Most ITPNs arise in the main pancreatic duct with ductal dilation while only about 5% of the cases arise in branch ducts [6]. The differential diagnosis for ITPN may also include intraductal acinar cell carcinoma. Immunohistochemistry studies may be helpful to differentiate IPMN from ITPN in rare cases that lack classic morphology or overlap histologically with IPMNs [9]. Typically, ITPNs are positive for cytokeratin (CK) 7, CK19, MUC1, and MUC6, and they are negative for MUC2, MUC5AC, trypsin, and b-catenin.
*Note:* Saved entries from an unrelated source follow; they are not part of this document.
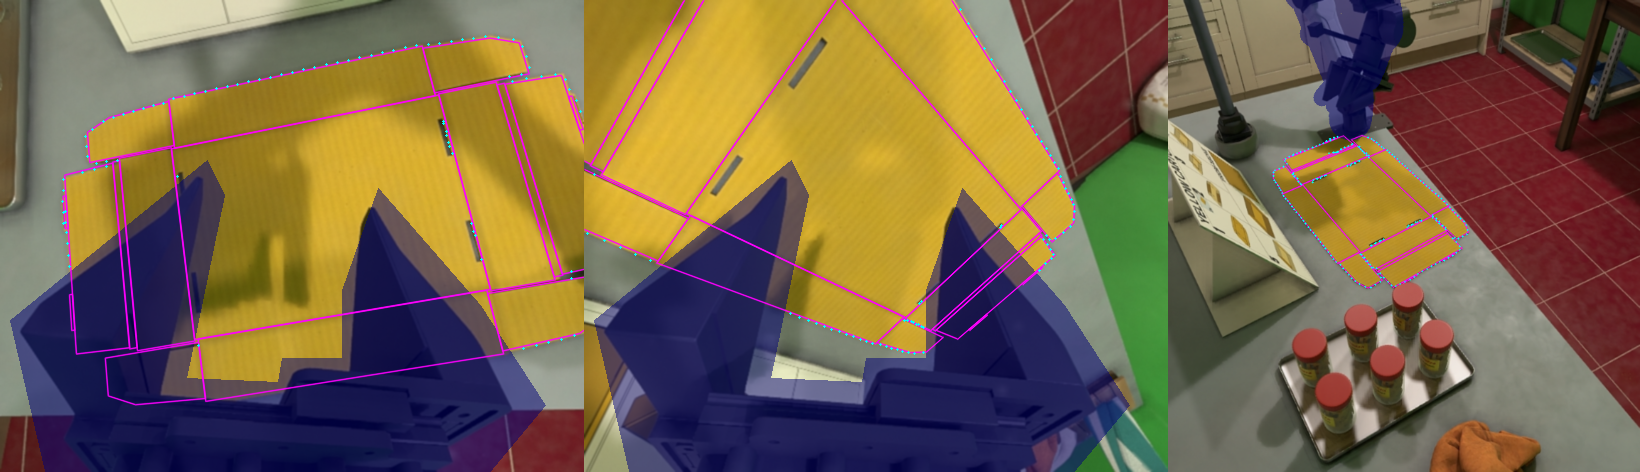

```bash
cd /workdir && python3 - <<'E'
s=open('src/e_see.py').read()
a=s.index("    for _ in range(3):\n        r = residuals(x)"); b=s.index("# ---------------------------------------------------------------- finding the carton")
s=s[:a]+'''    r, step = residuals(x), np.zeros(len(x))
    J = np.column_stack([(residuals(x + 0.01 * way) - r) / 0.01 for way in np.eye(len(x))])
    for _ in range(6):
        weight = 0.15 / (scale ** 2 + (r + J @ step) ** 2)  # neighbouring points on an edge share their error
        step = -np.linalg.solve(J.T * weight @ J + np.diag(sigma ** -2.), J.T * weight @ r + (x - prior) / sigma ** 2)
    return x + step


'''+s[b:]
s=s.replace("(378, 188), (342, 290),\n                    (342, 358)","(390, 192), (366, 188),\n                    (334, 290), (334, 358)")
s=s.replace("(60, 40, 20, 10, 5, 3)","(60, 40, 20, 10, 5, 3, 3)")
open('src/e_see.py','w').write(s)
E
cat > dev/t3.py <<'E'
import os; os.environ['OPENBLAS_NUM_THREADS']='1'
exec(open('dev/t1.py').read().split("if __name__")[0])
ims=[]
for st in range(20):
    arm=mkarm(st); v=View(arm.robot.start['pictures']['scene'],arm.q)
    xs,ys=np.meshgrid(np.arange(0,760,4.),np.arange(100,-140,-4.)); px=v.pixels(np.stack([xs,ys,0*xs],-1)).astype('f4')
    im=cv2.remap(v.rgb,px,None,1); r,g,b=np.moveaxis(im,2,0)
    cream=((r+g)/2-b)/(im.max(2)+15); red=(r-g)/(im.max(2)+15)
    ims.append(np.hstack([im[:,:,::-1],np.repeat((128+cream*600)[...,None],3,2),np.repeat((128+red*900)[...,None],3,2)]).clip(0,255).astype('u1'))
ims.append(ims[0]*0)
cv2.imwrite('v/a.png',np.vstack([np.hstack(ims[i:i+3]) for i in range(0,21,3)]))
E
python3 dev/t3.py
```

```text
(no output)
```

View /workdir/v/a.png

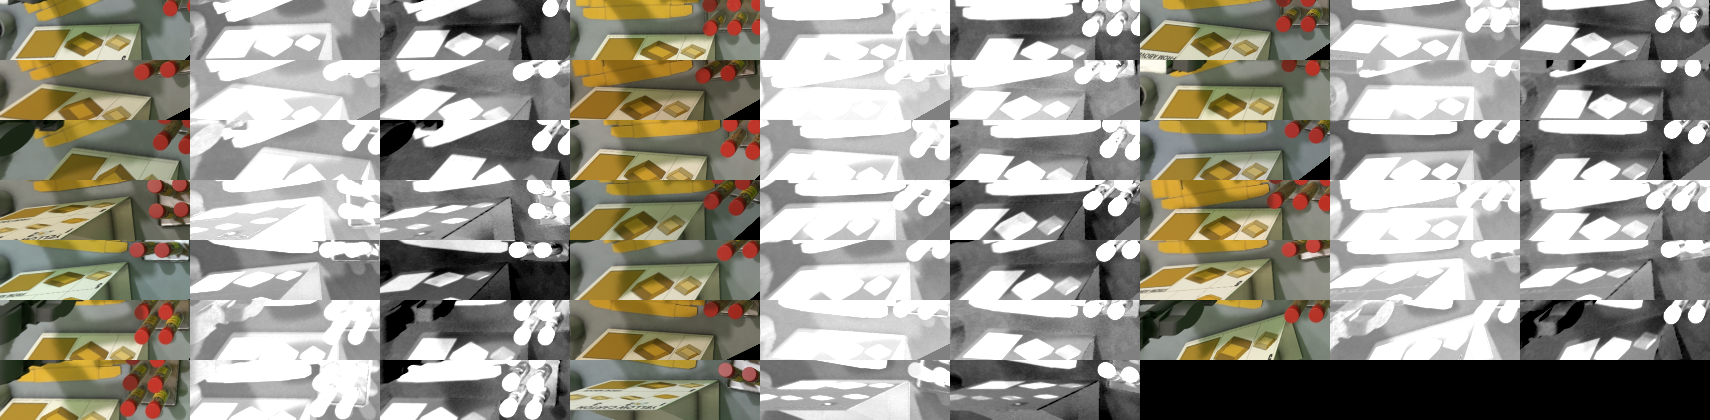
IPMN, in comparison to ITPN, is usually positive for MUC-5AC but often negative for MUC-1. IPMN has a lower Ki-67 labeling index and KRAS-mutations are more common in IPMN compared to ITPN [10].

Compared with IPMNs, molecular genetic studies of ITPN are relatively limited due to the small number of cases available. In this case, although we did not do MUC immunostaining or laboratory studies on KRAS mutations, we reached at the diagnosis of ITPN mainly based on the macroscopic findings and morphological features

Because of the risk of malignancy, surgery and close clinical follow-up is generally recommended in order to improve the prognosis by detecting recurrences at an early stage. Pancreato-duodenectomy and distal pancreatectomy are the most frequent procedures.

Total pancreatectomy like our case is still rarely performed. Limited clinical follow-up data restricted an analysis of survival. However, these tumours generally have a favorable prognosis when completely excised.

Conclusion

ITPN still is a relatively new entity. The diagnosis can be challenging due to morphologic overlap with other intraductal lesions and its rarity. Further case series will allow to clarify its clinicopathological and molecular characteristics for the better understanding of the prognostic factors and treatment options.